The gender gap of faculty and staff in higher education is an issue that is becoming increasingly important to women nationwide, but also to women on AU’s campus. Statistically, women make up one quarter of the total amount of college professors, and men outnumber women in the position of college president two to one.
One nationwide group that addresses these issues and many more relating to women in higher education is the American Association of University Women (AAUW). Dr. Marie Morris, provost at AU, felt compelled to meet with President Pistole to officially make AU a member of the AAUW.
“President Pistole and I decided that AU should become a member of the American Association for University Women,” said Morris. “With that membership, the university gets two members. They are Stephanie Moran, community engagement officer for the university, and Dr. Jaye Rogers, professor of history and chair of the Department of History & Political Science. I have held my own personal membership for the last number of years.”

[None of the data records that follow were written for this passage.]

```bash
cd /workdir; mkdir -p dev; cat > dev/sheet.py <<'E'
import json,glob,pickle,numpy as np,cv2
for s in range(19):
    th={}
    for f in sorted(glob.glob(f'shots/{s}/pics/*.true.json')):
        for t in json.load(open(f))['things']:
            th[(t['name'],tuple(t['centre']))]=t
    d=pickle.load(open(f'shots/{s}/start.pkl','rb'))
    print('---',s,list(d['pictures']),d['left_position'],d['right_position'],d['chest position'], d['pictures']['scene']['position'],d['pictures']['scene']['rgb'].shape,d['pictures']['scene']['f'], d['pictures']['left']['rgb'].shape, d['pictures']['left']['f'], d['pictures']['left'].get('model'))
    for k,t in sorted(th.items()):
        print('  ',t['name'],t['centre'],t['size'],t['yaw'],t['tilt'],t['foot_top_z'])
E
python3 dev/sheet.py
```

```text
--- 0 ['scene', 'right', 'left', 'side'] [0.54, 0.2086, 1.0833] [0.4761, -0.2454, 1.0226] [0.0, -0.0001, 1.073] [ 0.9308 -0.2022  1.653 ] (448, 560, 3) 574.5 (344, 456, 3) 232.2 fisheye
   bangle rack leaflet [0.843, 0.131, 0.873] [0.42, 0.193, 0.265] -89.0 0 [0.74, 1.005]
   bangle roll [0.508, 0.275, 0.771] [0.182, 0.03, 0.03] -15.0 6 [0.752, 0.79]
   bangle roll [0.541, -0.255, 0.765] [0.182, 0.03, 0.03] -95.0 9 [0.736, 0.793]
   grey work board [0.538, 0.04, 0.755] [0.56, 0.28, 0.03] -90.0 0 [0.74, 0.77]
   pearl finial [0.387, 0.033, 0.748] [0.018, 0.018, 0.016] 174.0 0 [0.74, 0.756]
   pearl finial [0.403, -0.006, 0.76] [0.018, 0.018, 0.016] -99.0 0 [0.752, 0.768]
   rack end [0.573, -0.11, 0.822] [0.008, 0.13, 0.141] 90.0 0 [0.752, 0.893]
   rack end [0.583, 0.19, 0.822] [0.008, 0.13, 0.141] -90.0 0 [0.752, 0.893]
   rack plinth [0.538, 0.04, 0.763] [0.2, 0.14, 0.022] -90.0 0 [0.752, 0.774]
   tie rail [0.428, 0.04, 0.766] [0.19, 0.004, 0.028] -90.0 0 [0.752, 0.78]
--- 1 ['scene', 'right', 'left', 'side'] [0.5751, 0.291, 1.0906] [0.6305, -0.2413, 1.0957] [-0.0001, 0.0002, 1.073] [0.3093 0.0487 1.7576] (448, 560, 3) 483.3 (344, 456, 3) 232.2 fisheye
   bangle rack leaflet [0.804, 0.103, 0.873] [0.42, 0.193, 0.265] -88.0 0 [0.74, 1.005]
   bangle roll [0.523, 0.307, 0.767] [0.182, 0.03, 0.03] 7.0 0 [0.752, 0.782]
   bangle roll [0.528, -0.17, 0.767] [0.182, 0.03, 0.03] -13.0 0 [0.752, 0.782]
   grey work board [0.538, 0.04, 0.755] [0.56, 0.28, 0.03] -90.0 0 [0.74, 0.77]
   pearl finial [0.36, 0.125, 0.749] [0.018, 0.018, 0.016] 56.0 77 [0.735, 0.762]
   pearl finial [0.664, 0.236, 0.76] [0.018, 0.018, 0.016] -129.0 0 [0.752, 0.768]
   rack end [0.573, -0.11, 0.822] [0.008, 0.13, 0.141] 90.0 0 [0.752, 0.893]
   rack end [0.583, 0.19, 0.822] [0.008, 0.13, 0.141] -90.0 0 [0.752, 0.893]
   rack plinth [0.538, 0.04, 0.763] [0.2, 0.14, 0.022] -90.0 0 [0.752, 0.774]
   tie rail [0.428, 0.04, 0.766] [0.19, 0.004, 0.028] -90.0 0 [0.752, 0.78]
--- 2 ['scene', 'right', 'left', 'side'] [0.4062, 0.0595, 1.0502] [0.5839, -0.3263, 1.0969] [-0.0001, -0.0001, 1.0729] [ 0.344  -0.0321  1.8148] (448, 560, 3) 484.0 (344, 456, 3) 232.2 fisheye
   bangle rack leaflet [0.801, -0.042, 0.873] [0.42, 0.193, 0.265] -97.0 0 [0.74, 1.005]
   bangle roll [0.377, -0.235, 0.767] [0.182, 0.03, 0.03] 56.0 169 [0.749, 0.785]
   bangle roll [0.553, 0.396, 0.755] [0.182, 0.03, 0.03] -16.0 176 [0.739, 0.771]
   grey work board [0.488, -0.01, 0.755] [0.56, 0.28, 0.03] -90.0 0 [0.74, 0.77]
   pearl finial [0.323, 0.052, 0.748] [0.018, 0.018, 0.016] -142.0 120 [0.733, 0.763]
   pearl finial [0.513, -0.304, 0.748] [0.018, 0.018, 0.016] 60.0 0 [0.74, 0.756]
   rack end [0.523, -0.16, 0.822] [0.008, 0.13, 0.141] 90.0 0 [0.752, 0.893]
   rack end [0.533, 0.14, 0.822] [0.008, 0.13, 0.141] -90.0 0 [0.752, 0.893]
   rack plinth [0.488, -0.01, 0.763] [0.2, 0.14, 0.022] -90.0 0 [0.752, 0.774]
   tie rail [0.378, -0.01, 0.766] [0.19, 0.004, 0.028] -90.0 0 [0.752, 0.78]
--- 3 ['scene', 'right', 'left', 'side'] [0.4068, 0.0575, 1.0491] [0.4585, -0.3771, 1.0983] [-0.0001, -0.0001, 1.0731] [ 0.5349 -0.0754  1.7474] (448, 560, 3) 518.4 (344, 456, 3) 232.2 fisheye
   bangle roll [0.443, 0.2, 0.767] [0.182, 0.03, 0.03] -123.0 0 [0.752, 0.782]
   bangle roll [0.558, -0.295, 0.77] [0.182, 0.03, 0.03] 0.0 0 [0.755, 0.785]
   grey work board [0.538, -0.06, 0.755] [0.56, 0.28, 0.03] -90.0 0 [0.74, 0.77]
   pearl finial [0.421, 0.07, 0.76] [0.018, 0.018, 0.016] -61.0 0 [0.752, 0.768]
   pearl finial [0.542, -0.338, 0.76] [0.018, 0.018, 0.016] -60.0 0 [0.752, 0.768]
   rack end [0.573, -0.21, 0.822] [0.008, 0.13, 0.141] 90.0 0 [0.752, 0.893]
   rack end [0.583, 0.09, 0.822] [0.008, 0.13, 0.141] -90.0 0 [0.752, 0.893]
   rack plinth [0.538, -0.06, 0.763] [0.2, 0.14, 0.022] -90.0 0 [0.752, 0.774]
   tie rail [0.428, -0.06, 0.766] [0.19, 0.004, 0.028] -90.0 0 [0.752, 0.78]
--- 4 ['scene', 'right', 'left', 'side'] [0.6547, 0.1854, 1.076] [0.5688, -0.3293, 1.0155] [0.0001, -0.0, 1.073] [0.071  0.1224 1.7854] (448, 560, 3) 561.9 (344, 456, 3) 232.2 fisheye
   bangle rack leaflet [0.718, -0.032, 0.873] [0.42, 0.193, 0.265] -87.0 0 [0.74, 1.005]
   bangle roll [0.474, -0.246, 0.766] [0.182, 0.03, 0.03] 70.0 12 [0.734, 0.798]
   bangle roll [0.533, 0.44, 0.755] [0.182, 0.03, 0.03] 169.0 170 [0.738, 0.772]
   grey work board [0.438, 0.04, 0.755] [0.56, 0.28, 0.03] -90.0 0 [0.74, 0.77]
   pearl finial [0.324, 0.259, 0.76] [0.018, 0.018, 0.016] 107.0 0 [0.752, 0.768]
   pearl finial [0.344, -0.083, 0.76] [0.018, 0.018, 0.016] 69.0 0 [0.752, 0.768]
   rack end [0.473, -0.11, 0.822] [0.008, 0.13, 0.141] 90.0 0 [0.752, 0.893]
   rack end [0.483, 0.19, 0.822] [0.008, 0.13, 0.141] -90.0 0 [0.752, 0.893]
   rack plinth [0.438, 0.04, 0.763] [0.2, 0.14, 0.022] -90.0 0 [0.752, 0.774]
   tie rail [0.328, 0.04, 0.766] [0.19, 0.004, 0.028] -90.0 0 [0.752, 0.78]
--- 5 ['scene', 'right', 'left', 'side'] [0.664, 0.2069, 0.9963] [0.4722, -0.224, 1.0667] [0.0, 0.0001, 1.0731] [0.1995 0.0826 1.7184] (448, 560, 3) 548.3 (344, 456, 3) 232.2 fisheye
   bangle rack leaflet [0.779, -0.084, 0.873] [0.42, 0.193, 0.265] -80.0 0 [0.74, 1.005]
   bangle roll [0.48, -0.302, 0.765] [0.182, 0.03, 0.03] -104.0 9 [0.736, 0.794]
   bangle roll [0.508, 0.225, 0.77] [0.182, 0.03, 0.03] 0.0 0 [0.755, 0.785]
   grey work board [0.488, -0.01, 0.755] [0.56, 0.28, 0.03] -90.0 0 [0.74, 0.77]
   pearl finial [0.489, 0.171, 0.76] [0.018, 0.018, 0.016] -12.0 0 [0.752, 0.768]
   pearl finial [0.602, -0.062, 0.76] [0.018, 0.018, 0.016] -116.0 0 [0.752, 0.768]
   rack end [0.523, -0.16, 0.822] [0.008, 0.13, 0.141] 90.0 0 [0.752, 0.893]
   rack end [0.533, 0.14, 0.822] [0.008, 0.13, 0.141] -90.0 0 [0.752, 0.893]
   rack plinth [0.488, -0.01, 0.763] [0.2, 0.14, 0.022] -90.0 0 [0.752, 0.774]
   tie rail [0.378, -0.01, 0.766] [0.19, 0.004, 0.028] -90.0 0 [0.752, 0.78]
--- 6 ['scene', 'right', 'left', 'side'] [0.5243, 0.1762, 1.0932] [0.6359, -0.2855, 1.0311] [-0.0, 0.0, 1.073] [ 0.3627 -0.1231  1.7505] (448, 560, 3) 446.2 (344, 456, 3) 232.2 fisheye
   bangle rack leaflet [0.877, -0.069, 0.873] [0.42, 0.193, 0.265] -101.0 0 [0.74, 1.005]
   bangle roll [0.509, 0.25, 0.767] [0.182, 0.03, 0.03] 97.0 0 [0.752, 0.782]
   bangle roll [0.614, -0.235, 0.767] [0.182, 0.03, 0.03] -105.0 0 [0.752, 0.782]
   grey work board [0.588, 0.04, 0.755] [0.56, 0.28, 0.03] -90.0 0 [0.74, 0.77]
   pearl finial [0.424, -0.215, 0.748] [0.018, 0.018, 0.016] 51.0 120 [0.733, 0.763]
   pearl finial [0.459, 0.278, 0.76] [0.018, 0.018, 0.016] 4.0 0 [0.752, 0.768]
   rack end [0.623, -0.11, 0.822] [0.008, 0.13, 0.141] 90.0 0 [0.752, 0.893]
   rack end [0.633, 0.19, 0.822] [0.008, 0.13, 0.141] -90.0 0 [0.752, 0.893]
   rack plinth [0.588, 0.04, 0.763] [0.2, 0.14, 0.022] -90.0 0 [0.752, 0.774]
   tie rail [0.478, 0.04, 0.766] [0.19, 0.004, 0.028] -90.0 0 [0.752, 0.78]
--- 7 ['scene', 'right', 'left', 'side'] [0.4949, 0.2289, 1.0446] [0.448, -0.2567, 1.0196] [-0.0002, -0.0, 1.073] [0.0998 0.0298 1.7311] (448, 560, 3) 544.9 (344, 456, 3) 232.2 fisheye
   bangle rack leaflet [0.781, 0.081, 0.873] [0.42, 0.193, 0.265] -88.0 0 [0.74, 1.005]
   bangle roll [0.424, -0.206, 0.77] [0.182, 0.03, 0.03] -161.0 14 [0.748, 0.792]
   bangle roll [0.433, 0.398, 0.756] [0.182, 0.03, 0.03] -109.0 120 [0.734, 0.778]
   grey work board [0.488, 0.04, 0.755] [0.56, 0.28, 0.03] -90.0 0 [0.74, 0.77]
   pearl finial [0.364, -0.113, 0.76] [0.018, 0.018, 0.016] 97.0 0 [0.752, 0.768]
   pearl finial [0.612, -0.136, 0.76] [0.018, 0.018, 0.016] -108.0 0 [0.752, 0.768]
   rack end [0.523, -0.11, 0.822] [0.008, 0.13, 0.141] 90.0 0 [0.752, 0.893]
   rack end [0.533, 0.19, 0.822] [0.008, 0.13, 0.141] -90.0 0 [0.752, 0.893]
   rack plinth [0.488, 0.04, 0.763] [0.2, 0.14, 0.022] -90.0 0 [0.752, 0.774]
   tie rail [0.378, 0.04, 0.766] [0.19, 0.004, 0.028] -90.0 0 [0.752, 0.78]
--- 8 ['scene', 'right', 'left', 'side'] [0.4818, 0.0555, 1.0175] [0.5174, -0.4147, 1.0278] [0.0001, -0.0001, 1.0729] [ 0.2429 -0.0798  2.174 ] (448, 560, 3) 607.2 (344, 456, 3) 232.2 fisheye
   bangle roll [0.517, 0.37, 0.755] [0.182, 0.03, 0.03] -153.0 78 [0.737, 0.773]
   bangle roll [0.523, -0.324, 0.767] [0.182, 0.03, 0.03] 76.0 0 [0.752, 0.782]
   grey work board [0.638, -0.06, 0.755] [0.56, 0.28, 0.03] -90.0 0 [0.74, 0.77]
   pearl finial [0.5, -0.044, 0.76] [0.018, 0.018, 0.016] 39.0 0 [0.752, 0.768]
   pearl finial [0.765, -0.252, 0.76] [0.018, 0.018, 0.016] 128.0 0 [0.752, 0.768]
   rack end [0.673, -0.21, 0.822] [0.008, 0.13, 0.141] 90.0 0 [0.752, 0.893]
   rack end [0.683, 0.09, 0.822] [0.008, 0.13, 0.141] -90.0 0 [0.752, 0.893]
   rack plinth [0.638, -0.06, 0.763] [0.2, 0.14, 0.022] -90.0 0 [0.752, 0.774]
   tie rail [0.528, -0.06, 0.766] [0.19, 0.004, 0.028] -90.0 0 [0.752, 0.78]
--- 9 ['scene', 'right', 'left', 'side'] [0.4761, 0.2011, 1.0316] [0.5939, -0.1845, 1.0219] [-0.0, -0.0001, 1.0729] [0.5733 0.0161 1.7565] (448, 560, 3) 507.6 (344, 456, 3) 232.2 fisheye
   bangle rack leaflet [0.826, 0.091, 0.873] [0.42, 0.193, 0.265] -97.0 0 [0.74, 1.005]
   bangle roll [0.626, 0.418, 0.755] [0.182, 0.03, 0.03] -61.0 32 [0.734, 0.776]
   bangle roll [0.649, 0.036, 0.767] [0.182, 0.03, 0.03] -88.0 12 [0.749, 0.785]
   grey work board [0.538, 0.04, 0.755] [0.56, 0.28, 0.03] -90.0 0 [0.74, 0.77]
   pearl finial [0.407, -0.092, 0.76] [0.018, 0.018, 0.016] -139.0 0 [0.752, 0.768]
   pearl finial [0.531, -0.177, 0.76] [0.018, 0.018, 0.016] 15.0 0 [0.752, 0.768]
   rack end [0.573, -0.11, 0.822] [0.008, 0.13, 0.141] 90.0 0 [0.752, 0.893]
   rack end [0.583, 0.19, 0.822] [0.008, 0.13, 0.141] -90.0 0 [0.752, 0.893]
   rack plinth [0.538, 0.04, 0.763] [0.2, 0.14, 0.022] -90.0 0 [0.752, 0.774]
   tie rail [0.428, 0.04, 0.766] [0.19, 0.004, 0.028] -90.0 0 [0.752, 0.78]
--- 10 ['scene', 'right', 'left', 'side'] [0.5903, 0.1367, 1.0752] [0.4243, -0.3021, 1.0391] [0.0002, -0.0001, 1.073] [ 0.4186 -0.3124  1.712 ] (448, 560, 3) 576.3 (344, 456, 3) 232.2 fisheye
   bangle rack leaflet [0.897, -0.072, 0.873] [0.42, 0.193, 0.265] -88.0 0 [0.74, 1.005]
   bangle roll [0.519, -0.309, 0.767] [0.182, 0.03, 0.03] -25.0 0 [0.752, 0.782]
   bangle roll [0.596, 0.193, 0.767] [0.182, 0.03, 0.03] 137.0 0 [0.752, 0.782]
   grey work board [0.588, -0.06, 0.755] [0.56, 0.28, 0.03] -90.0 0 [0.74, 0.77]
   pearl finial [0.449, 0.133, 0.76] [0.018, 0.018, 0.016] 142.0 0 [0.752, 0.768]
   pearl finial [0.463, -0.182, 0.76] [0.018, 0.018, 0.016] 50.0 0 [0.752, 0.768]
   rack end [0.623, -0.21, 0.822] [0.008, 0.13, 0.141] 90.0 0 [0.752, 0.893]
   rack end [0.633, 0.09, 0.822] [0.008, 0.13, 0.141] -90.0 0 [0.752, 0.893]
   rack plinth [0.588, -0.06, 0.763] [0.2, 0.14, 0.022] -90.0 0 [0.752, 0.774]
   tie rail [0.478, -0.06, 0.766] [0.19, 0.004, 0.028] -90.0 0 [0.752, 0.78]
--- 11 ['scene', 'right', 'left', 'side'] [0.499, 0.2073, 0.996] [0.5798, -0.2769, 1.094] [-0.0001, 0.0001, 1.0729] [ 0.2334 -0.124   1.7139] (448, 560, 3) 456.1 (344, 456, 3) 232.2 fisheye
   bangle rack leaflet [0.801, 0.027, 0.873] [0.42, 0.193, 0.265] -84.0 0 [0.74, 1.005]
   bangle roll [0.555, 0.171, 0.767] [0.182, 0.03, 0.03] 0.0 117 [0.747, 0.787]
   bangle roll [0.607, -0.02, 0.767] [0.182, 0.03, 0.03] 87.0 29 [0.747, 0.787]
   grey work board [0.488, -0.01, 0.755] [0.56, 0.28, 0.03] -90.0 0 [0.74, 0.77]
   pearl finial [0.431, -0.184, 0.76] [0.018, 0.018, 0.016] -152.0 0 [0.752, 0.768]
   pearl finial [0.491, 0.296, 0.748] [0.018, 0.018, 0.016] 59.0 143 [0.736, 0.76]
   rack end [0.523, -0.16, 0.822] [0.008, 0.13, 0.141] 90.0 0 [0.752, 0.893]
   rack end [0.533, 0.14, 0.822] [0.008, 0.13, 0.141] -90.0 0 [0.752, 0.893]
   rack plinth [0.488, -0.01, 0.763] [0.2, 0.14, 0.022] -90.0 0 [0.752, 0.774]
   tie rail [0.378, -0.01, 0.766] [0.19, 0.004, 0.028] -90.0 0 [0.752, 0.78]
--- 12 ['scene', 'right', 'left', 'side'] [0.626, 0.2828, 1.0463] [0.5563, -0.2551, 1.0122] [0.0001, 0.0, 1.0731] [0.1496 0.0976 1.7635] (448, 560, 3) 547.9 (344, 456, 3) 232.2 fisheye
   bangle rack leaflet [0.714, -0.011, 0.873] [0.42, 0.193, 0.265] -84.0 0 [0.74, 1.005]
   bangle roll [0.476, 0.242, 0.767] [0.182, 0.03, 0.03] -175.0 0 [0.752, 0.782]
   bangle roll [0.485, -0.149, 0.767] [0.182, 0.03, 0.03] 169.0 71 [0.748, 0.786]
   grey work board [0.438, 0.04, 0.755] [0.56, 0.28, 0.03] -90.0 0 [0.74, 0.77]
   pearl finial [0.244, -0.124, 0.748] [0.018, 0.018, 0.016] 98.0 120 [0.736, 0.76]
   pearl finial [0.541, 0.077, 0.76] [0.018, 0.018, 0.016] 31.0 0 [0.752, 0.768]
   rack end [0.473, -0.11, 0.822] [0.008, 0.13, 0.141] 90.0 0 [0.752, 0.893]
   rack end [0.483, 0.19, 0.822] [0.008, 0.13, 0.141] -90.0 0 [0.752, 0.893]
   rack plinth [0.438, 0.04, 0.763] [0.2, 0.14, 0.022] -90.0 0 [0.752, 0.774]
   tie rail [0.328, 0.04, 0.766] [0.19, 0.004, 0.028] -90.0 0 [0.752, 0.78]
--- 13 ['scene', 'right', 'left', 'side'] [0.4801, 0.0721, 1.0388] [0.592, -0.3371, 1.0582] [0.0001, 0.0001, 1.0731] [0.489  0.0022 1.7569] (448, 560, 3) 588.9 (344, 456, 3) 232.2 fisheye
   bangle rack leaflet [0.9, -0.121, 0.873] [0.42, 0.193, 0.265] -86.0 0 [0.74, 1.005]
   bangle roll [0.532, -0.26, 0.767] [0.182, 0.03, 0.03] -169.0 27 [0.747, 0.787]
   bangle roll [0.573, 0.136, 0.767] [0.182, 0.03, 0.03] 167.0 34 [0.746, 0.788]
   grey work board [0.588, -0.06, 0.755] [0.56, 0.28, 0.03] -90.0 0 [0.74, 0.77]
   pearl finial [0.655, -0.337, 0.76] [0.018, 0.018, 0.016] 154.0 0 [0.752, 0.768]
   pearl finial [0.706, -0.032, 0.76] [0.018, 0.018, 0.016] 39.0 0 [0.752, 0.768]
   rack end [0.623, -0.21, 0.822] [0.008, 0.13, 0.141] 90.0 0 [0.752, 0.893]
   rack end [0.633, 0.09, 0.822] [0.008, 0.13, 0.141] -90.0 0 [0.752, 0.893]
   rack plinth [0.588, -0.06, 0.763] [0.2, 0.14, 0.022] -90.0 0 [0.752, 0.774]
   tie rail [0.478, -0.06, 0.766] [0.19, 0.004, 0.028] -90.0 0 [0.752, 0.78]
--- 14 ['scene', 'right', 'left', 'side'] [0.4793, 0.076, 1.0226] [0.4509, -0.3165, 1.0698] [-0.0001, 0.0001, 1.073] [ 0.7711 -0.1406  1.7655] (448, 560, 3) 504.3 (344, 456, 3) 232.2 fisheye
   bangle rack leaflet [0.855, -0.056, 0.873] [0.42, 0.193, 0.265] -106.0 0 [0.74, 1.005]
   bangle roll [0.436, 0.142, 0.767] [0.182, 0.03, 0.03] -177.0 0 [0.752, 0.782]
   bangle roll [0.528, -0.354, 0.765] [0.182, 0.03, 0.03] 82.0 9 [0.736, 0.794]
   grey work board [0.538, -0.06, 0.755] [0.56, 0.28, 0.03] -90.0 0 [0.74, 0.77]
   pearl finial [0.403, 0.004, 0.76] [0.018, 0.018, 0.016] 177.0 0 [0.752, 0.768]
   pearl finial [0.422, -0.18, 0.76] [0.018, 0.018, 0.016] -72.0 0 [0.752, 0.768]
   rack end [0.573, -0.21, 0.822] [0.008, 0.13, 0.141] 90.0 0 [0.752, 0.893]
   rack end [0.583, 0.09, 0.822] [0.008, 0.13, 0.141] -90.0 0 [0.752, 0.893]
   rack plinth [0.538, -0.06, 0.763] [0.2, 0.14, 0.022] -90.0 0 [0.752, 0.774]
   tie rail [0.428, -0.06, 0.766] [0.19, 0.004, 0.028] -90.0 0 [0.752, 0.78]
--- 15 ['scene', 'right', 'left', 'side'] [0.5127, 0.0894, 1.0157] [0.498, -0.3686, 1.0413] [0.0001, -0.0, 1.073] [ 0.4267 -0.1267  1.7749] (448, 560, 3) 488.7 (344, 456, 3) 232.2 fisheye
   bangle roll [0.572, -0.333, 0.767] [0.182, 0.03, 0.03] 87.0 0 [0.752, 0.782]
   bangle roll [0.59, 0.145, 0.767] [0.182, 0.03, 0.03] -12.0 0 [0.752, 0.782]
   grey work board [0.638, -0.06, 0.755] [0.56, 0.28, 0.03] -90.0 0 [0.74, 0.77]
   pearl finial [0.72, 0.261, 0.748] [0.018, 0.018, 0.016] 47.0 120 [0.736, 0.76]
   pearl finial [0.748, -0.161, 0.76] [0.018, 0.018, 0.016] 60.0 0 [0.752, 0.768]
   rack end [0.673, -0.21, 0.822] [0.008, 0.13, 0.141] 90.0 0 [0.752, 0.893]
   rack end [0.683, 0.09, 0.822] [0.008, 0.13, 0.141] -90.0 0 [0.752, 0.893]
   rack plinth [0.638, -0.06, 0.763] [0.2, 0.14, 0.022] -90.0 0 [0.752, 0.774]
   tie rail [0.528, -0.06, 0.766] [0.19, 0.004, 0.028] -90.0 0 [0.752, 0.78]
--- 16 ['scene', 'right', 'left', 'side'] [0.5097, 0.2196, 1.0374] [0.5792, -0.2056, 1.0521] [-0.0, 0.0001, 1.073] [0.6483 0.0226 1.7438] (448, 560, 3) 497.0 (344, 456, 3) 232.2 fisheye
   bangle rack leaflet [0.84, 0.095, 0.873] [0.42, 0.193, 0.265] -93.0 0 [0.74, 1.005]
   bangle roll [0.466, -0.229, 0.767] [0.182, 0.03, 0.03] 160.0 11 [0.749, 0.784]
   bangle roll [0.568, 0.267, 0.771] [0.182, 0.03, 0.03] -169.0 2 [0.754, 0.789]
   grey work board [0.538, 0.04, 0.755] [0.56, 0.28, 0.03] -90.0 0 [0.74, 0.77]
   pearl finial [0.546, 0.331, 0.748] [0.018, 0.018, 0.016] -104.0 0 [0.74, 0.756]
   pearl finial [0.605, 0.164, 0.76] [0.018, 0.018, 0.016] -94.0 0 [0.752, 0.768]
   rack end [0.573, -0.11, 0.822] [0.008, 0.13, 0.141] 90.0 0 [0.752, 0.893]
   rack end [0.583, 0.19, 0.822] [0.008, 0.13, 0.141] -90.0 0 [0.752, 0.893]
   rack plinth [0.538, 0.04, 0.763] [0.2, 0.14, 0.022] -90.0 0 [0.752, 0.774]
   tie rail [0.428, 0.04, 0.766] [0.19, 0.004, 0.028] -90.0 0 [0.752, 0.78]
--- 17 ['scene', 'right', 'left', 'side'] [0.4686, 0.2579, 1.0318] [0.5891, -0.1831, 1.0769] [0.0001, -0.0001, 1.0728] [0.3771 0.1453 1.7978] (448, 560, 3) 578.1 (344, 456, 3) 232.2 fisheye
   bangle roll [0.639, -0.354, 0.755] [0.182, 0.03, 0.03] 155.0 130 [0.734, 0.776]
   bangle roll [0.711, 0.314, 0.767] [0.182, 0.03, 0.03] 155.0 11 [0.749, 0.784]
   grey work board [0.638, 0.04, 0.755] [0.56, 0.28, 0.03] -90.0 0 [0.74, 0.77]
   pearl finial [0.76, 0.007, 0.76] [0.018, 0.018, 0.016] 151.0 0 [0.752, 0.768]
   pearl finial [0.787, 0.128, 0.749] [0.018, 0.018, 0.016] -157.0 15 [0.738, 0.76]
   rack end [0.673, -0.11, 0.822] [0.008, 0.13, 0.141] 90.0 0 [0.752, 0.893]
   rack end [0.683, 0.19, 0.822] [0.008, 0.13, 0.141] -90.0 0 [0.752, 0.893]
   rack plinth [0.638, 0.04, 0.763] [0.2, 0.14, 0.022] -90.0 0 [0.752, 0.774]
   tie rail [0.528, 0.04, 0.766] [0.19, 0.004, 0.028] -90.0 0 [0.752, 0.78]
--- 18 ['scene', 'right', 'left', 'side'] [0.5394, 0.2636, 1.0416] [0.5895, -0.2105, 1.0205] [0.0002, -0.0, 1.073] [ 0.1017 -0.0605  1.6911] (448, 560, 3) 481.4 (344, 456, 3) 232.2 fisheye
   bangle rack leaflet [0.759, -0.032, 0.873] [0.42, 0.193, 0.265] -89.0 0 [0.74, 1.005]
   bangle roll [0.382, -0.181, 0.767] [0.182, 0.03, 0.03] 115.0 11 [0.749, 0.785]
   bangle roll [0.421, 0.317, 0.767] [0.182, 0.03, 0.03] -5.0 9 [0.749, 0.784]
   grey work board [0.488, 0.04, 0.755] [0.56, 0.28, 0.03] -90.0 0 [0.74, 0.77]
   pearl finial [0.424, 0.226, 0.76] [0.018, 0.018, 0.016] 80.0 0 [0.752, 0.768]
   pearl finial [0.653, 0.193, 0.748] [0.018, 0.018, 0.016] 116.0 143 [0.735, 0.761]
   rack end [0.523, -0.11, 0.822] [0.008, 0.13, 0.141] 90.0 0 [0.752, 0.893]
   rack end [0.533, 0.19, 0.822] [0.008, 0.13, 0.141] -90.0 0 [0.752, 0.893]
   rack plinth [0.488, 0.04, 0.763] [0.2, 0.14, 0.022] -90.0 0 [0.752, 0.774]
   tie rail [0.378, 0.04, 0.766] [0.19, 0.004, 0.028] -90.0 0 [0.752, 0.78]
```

When asked about specific things that she believes need to be addressed, both nationwide and at AU, Morris said: “One of the ways we are working to address any salary inequities is to benchmark salaries against benchmark standards.”
“These benchmarks better allow us to compensate for the role without gender bias,” she continued. “For example, faculty salaries are benchmarked against salaries at similar institutions and with regard to rank and discipline. This way we can make sure that male and female faculty are being compensated at the same level.”
Dr. Jaye Rogers noted that the AAUW is a multifaceted organization that does much more than just address “pay equity and combating gender gaps in employment.”
“The organization also provides scholarships, educational opportunities and networking with women across a wide spectrum of higher education—from well-known schools like Harvard to state institutions such as Purdue and even private faith-based universities like AU,” Rogers said.
“Large schools and smaller colleges, public and private—we don’t always have opportunities to talk to each other,” Rogers said. “AAUW provides members a wealth of knowledge and a chance to share ideas and experiences regardless of the size of the institutions.”
To get the ball rolling and get the word out to other AU faculty and staff, Morris, Rogers and Moran organized a luncheon.
“When we extended the invitation for this first women’s luncheon we weren’t sure how many AU women faculty and staff would even be interested,” said Morris.
“We had 56 women RSVP to come. We will be following up with these women with a survey to find out if they want to continue to meet and what kind of educational topics or service projects they would have interest in pursuing.”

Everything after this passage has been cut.